Aprendí de Alberti, no puedo negarlo (aunque a un autor se le
conoce, sobre todo, en la lectura de su obra y yo ya había leído un
buen puñado de libros de él cuando llegué a Baeza), pero también
pude disfrutar de lecturas de poemas de algunos de los nombres por
los que más curiosidad sentía en aquel momento: Benjamín Prado,
Ángeles Mora, el propio García Montero y Felipe Benítez Reyes. No
conocía, sin embargo, a un tal Antonio Jiménez Millán que, después
de hacer una lúcida reflexión sobre la unidad entre escritura y
vida, leyó uno de sus poemas en el que analizaba la figura de su
padre y me dejó sinceramente impresionado. Recuerdo haber decidido
que tenía que leer ese libro, Inventario del desorden,
y ahí termina la primera parte de la anécdota. La segunda es que
acabé por comprarlo, pero no para mí. Lo compré para regalárselo
a mi amigo Álvaro por su cumpleaños un 28 de mayo de 2004. La
tercera es que, diez años después de su descubrimiento y habiendo
recordado todo esto, le solicité un préstamo a Alvarito y me
dispuse saldar aquella vieja deuda. Siempre me ha gustado eso que, de
forma genérica, conocemos en España como poesía de la experiencia
y que algunos llaman (yo creo que de forma más acertada) línea de
la claridad. Por otro lado, desde que (hace unos cuantos años) me
dio por escribir sobre mi familia y tomé la decisión de empezar por
mi padre, cualquier texto, en cualquier género, que tenga como eje
central la revisión autobiográfica de la figura paterna me interesa
mucho, casi de forma enfermiza. El libro no me ha decepcionado y
tengo que decir que, en mi opinión, trasciende las características
habituales de la poesía de la experiencia, tanto en los contenidos
como en la métrica. Volver en la lectura privada a aquel poema que
hizo las veces de gancho ha sido un placer estético y me ha
resucitado aquellas mismas impresiones que, veladas por todo este
tiempo que ha pasado, recuerdo haber tenido al escucharlo. A medida
que se van pasando páginas, no es difícil encontrar sentencias,
frases tan incontestables, ante las que no se puede más que asentir.

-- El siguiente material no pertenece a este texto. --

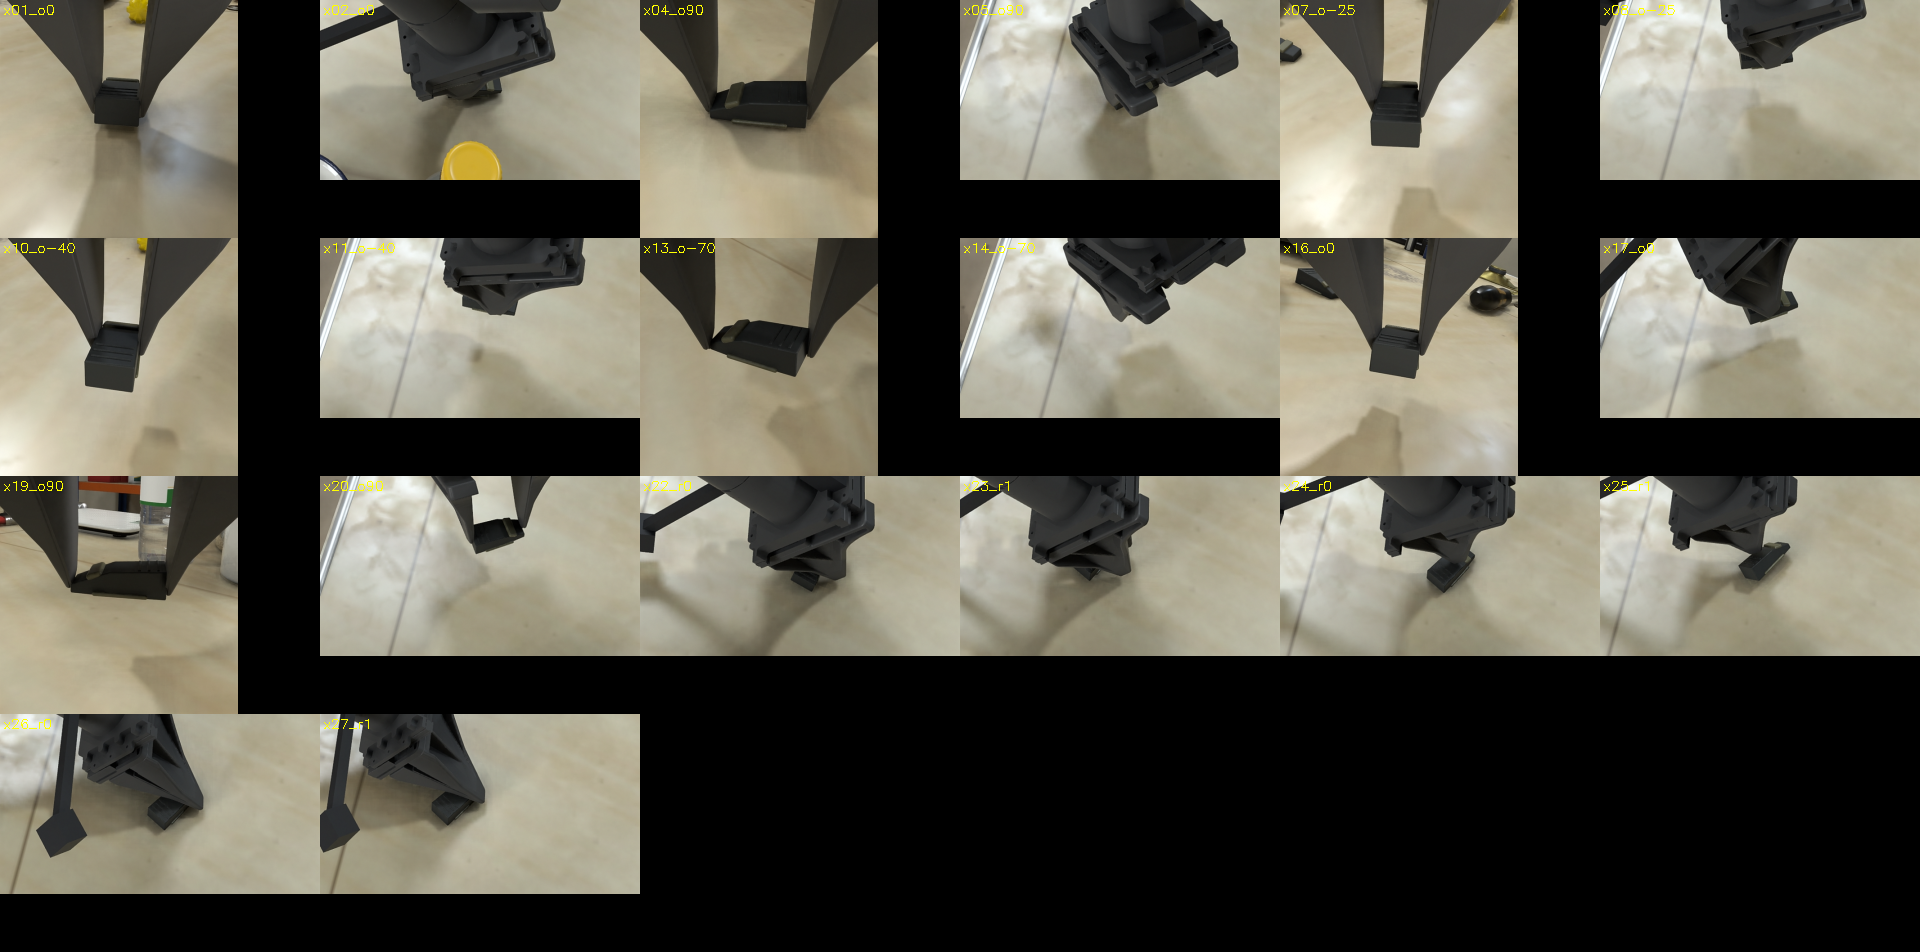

También, se encuentran, en cambio, y esto es muy evidente en los
nueve poemas incluidos en la sección “Calma aparente”, textos
que parecen construidos con retazos y cuyo fin último parecería ser
la búsqueda o el incremento de una posible audiencia, menoscabando
incluso la propia coherencia discursiva del que escribe. Por otro
lado, y en ese más que comprensible ahondamiento en la capacidad de
asombro que puede despertar el espanto, lo terrible, creo que, a
veces y sin ser patrimonio exclusivo de Jiménez Millán, cae la
poesía española con frecuencia en la construcción de un tono
presuntusosamente hermético, confundiéndolo con aquella vieja idea
(y lo digo por gastada y un poco rancia en este caso concreto) de la
necesidad de mantener el misterio del poema. O, al menos, eso es lo
que me dictan mi incompetencia como crítico y mi escasa capacidad
para la interpretación. No puedo dar por cerrada esta columna sin
recomendar dos conjuntos de cuatro poemas cada uno que aparecen en la
sección del libro “Fábulas”. El primero de ellos, “Fábula y
despedida”, es un impresionante relato del encuetro sentimental y
erótico enunciado desde una frontera confusa entre sueño y vigilia,
entre realidad vivencial e imaginación. “El pasajero”, escrito
usando los ropajes fronterizos del poema en prosa, es un auténtico
acierto intelectual que identifica el tiempo con un personaje
errante. Sencillo, pero inapelable. Así es, de hecho, la poesía de
Antonio Jiménez Millán y su apuesta por la falta de artificio, por
la emoción desnuda. Son muchas las muestras a lo largo del poemario,
pero me quedo con la idea que esboza al volver en “Calle Jazmín”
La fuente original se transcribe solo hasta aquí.